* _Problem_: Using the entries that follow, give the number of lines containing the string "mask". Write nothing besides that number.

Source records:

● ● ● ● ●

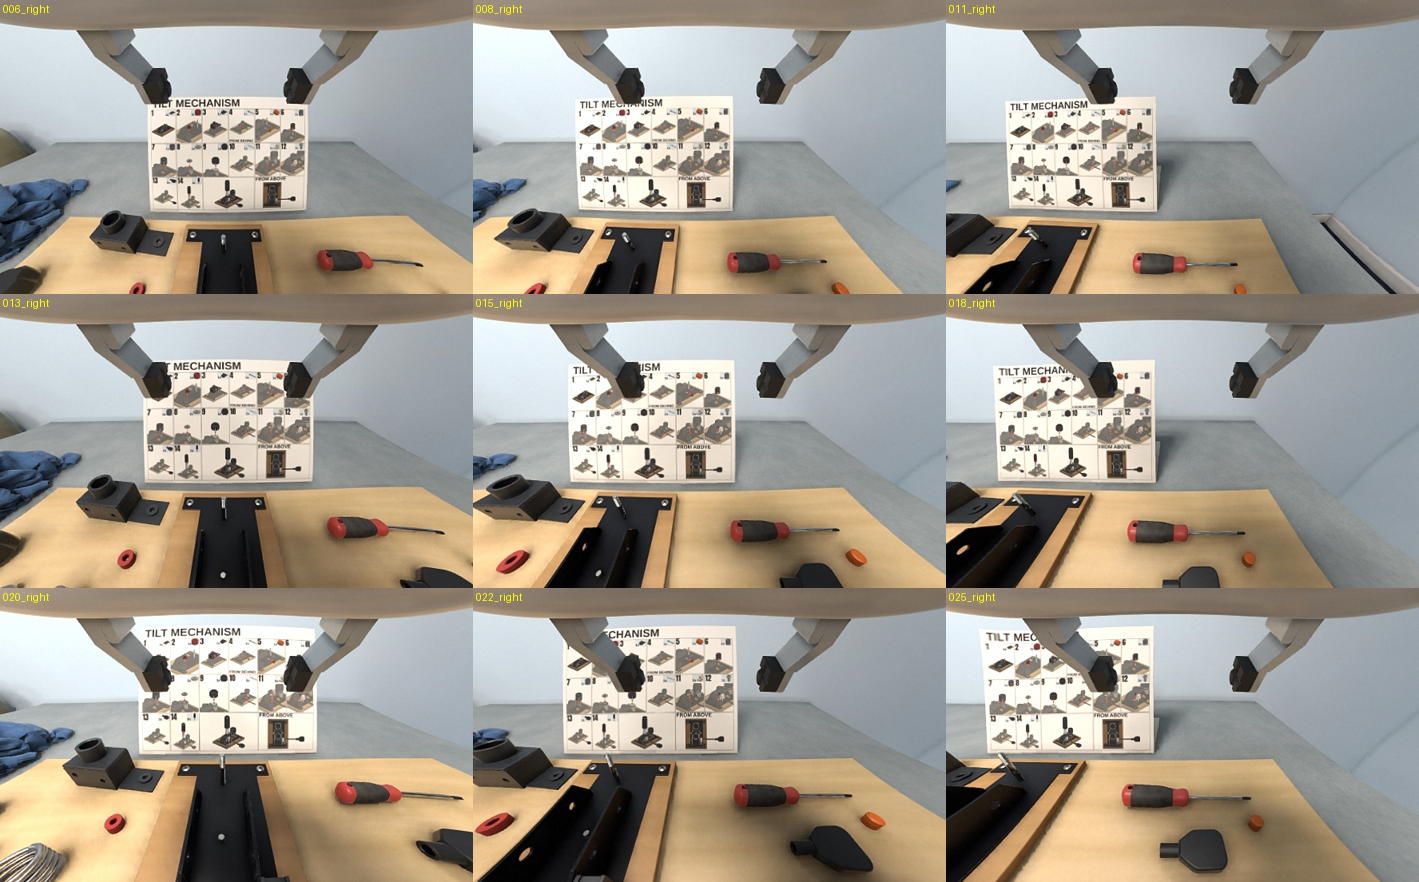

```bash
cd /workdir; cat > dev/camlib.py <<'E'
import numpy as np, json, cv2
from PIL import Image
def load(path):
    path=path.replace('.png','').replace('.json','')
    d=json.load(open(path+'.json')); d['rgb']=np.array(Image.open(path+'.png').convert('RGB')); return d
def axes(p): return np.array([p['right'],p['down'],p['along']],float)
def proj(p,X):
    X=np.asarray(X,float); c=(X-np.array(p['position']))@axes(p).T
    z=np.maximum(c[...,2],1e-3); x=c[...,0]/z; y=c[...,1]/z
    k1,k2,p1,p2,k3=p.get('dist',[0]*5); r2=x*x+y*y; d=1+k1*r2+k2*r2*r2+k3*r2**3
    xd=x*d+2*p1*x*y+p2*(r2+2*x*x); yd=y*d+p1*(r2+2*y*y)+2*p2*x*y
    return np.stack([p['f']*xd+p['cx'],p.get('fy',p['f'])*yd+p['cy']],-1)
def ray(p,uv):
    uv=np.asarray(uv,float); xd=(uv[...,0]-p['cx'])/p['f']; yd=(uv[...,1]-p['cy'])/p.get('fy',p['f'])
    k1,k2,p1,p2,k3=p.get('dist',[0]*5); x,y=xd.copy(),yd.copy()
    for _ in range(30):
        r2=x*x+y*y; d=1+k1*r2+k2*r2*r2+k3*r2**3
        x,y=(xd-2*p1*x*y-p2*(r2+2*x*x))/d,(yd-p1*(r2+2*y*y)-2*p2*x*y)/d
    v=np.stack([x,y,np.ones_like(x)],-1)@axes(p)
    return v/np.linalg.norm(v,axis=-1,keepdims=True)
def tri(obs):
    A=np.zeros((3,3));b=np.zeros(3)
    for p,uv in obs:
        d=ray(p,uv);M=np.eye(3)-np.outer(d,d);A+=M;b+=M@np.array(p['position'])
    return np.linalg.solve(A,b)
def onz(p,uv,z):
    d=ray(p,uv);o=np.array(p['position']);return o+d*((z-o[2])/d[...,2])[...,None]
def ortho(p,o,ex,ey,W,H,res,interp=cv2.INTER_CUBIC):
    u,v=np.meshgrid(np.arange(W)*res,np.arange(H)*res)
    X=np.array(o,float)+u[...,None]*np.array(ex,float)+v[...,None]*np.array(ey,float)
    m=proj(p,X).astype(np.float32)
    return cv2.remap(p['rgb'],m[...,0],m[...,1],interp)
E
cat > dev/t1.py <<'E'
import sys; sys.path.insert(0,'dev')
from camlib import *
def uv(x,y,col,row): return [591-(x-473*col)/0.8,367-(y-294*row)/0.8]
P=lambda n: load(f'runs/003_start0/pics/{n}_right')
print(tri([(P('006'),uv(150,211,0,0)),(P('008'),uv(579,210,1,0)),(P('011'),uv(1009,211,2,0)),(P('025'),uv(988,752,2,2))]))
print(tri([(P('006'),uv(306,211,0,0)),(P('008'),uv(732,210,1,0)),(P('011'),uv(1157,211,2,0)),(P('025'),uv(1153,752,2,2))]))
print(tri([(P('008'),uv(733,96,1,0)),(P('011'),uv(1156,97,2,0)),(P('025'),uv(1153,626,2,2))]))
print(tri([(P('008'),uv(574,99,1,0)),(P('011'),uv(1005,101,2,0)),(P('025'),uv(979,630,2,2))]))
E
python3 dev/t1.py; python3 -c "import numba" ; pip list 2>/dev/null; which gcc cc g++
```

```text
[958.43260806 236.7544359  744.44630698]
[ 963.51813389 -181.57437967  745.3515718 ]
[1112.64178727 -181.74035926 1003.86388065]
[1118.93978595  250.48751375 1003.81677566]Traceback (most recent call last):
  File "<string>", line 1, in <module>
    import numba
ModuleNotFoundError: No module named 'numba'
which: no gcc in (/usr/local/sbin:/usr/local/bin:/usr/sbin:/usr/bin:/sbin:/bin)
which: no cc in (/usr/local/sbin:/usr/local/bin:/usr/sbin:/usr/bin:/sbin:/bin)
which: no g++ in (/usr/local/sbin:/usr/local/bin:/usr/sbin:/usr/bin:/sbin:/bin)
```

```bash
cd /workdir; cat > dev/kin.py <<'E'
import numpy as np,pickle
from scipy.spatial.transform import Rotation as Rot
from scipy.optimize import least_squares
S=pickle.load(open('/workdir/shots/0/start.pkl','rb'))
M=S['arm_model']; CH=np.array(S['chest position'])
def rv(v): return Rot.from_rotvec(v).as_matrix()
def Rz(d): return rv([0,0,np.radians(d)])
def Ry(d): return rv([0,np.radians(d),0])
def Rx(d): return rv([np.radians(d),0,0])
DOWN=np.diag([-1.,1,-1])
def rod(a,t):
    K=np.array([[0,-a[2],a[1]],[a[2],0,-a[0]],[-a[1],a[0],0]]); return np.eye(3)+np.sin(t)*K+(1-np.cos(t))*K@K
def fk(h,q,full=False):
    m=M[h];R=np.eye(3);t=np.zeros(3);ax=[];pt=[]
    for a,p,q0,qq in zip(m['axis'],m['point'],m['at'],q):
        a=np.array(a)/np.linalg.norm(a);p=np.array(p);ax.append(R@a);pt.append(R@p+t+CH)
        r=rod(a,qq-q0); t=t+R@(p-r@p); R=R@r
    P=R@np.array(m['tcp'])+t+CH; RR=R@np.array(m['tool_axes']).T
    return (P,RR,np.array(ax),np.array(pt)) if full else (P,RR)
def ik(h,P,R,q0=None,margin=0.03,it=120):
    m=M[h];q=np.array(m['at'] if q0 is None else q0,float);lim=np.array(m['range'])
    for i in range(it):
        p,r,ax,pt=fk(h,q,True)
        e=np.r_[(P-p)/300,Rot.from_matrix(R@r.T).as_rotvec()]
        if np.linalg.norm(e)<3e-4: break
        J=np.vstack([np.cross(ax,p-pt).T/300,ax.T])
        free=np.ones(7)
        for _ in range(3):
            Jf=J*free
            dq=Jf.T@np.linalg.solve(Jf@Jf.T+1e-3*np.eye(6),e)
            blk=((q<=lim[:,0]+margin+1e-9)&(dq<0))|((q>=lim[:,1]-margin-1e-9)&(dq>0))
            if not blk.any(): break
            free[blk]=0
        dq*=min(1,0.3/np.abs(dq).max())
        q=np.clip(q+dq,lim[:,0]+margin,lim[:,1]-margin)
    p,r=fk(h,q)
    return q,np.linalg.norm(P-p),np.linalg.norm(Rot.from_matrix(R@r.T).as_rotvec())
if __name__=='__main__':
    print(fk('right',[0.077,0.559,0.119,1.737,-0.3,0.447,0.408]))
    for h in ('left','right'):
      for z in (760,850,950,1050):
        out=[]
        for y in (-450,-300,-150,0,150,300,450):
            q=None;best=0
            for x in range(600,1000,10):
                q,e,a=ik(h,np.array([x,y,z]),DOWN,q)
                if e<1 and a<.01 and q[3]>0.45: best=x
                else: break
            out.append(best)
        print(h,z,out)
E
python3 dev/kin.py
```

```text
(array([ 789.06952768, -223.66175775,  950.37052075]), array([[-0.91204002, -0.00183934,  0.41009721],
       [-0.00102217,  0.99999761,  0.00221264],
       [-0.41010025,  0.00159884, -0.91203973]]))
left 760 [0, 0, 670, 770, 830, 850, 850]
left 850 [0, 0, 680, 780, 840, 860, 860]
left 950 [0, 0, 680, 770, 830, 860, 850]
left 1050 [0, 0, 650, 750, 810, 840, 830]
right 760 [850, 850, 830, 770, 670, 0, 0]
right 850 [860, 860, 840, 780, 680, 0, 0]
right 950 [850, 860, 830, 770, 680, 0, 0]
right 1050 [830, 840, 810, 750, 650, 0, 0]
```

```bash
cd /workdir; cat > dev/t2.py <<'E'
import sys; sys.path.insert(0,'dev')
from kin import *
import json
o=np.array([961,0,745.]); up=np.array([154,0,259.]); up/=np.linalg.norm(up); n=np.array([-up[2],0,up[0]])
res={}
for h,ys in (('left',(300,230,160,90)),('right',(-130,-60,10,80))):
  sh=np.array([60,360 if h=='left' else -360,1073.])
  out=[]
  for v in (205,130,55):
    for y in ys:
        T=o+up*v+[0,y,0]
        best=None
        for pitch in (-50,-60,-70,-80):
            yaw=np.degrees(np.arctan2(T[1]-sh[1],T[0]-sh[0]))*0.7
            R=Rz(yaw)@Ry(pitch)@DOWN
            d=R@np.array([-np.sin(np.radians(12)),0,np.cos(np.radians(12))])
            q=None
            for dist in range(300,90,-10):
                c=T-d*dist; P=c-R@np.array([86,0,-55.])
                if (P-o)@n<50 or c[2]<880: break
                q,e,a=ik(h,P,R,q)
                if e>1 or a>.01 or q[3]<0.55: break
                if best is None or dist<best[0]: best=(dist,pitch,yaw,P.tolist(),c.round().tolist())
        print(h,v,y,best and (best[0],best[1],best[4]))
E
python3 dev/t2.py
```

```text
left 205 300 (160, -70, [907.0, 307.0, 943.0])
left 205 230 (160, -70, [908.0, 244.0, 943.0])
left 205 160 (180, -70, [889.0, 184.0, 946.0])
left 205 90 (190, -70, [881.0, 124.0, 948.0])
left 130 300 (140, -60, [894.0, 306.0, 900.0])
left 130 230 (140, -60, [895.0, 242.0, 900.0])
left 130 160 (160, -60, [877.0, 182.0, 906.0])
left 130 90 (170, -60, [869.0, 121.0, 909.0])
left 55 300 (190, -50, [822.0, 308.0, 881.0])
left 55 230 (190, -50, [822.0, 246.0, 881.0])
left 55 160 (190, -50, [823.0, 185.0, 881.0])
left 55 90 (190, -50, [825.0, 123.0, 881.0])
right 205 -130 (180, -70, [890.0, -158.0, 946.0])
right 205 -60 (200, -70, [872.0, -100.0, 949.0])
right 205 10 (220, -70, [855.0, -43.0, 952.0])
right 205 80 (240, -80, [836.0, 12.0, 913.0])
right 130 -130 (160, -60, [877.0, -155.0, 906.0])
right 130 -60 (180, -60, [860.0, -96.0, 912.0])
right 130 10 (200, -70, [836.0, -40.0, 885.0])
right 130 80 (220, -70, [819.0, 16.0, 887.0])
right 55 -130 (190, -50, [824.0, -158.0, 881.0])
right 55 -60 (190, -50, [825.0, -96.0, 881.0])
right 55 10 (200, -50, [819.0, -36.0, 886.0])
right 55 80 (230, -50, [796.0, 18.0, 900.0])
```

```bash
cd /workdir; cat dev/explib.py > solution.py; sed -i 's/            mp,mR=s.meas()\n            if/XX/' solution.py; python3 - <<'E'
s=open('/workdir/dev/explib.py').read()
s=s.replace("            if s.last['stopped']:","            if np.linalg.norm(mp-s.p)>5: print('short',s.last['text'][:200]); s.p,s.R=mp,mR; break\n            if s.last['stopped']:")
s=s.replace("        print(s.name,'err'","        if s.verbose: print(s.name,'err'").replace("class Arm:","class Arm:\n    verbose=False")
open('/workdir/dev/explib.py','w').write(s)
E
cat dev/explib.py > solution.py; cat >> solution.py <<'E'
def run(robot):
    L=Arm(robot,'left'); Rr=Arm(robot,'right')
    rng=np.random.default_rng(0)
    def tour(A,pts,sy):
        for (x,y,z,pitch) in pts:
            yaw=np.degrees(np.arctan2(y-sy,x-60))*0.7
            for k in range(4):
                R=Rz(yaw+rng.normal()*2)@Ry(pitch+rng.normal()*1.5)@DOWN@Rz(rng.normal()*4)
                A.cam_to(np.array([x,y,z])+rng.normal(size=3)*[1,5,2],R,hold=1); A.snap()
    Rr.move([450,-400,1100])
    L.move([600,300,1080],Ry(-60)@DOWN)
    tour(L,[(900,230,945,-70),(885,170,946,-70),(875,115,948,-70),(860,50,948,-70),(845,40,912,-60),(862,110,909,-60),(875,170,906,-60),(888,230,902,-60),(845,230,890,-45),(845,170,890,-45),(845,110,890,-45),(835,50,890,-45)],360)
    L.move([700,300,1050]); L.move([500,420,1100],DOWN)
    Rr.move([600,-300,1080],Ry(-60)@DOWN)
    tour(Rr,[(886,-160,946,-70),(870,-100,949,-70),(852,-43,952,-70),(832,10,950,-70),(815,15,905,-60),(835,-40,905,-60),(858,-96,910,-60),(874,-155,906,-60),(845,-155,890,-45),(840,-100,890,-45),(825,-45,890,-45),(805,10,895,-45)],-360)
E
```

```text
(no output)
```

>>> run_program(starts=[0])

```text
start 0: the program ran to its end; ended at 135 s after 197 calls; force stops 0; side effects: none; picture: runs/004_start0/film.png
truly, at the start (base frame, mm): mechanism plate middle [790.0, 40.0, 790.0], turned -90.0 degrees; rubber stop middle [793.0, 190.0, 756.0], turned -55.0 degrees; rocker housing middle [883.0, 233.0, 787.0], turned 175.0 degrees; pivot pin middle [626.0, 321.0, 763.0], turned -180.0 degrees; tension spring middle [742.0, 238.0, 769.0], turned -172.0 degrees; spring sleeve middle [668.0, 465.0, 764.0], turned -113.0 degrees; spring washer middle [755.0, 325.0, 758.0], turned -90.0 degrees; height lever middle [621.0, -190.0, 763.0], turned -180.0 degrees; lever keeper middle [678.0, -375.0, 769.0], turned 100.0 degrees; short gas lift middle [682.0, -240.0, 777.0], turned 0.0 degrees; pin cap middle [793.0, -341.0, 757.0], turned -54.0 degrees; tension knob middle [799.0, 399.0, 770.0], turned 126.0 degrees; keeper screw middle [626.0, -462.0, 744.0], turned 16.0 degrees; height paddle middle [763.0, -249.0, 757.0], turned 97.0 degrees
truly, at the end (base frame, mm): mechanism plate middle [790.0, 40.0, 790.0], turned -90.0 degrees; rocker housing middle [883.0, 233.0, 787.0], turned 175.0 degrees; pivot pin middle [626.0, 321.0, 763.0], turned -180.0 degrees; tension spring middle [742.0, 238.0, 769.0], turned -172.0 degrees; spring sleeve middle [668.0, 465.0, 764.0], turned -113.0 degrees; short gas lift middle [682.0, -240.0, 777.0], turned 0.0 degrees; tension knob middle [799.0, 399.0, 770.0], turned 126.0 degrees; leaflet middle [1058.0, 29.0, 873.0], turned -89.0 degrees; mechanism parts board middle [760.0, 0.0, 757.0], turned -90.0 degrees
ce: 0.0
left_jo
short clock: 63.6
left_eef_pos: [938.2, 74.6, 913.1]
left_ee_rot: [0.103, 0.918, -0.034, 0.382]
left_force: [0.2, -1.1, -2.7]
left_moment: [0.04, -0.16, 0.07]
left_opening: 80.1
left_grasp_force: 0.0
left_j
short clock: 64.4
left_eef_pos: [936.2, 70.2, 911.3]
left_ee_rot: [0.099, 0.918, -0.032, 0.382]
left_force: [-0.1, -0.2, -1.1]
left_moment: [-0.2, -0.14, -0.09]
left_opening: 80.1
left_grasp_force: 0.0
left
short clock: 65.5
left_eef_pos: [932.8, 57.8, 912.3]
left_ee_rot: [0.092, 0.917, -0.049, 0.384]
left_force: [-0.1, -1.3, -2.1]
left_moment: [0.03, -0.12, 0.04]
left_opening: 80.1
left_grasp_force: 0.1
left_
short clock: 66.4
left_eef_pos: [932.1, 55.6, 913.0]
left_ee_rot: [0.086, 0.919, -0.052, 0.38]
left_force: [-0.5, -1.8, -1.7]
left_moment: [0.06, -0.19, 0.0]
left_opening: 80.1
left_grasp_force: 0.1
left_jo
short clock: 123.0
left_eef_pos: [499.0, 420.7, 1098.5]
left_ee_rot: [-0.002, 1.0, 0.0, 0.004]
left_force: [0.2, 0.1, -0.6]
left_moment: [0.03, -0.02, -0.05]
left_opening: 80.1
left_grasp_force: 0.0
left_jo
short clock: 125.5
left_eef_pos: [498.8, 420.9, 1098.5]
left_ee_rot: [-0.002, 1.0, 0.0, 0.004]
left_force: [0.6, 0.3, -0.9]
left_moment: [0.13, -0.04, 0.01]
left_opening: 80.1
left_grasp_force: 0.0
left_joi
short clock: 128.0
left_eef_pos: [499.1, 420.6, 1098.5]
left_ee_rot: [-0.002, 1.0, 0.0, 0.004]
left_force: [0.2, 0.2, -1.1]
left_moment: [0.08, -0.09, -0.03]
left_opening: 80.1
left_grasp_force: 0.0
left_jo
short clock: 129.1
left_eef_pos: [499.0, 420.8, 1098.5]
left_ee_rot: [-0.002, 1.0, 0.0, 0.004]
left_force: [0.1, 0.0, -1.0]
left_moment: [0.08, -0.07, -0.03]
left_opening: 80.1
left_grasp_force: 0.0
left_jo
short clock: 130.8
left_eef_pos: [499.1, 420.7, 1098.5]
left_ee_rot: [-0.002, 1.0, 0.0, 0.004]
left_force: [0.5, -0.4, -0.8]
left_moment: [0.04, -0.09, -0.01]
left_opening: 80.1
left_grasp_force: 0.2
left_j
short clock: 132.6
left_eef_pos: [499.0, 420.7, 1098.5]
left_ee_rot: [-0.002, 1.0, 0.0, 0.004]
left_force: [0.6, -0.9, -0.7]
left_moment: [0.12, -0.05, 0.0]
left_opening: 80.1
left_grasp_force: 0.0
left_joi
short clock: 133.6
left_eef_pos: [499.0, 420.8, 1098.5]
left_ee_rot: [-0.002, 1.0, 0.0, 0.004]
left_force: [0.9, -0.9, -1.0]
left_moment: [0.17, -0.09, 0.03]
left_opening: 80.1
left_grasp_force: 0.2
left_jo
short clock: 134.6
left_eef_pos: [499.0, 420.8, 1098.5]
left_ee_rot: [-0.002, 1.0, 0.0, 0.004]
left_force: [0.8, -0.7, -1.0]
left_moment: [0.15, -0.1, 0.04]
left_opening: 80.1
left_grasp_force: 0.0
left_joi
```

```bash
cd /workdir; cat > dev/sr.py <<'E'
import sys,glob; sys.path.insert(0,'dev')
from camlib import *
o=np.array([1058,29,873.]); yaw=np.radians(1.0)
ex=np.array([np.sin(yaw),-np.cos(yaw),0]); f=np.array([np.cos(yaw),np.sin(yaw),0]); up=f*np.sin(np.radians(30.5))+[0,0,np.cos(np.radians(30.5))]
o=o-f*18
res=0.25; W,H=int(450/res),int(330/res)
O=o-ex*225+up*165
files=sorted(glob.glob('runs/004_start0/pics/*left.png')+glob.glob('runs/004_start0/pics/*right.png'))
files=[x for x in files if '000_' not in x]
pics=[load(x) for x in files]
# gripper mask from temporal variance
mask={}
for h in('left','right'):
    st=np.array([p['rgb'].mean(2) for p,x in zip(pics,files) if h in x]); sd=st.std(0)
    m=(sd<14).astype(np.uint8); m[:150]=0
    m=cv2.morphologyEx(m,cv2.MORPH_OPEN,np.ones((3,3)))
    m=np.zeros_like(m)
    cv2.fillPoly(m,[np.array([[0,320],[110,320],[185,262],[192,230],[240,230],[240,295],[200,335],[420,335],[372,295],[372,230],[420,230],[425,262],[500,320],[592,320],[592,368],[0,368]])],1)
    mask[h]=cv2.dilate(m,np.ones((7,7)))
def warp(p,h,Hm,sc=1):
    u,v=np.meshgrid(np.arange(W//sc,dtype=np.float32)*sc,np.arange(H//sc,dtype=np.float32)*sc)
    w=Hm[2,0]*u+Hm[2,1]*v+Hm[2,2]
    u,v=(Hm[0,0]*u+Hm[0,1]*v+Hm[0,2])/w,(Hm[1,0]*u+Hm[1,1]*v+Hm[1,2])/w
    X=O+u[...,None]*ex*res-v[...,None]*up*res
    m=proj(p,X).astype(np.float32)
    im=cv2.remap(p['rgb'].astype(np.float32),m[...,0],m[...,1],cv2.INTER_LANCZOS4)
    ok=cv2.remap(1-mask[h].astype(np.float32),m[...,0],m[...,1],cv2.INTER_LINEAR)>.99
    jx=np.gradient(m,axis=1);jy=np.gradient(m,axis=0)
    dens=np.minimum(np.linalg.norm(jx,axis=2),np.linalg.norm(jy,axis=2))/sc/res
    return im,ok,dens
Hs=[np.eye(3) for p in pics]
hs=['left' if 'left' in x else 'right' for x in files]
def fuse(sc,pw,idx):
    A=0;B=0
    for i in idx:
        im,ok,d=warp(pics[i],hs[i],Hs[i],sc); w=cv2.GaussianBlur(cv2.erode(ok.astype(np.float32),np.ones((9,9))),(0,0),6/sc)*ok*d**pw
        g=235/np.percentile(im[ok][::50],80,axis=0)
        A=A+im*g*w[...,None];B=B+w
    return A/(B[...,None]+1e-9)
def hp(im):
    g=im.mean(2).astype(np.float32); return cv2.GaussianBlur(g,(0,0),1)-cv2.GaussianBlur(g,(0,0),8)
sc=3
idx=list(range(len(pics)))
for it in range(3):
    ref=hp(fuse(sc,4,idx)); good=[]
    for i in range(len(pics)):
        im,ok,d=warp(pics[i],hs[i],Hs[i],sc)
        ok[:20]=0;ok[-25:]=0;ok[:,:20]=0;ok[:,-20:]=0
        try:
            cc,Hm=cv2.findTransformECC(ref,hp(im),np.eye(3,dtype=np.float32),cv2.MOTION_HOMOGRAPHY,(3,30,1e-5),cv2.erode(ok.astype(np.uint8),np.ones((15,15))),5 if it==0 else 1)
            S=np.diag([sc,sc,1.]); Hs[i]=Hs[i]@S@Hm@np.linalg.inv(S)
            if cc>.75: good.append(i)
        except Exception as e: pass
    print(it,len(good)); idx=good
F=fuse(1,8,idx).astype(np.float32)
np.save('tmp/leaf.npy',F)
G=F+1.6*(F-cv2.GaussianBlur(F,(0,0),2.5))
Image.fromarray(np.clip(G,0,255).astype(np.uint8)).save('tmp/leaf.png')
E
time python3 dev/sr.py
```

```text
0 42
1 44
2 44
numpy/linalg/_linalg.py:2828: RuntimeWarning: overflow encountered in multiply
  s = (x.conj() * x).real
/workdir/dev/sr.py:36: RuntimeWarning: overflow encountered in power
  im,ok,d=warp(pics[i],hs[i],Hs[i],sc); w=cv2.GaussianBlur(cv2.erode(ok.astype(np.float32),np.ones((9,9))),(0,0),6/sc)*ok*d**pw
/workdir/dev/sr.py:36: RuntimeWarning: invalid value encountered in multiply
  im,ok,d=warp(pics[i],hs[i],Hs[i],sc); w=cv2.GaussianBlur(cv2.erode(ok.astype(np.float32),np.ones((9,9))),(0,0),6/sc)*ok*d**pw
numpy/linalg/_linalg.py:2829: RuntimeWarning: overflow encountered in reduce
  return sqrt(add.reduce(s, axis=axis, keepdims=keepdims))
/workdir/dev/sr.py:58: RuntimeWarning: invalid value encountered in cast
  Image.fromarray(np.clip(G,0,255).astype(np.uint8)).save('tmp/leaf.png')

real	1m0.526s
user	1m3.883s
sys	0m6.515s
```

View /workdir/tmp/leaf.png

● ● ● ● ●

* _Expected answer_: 4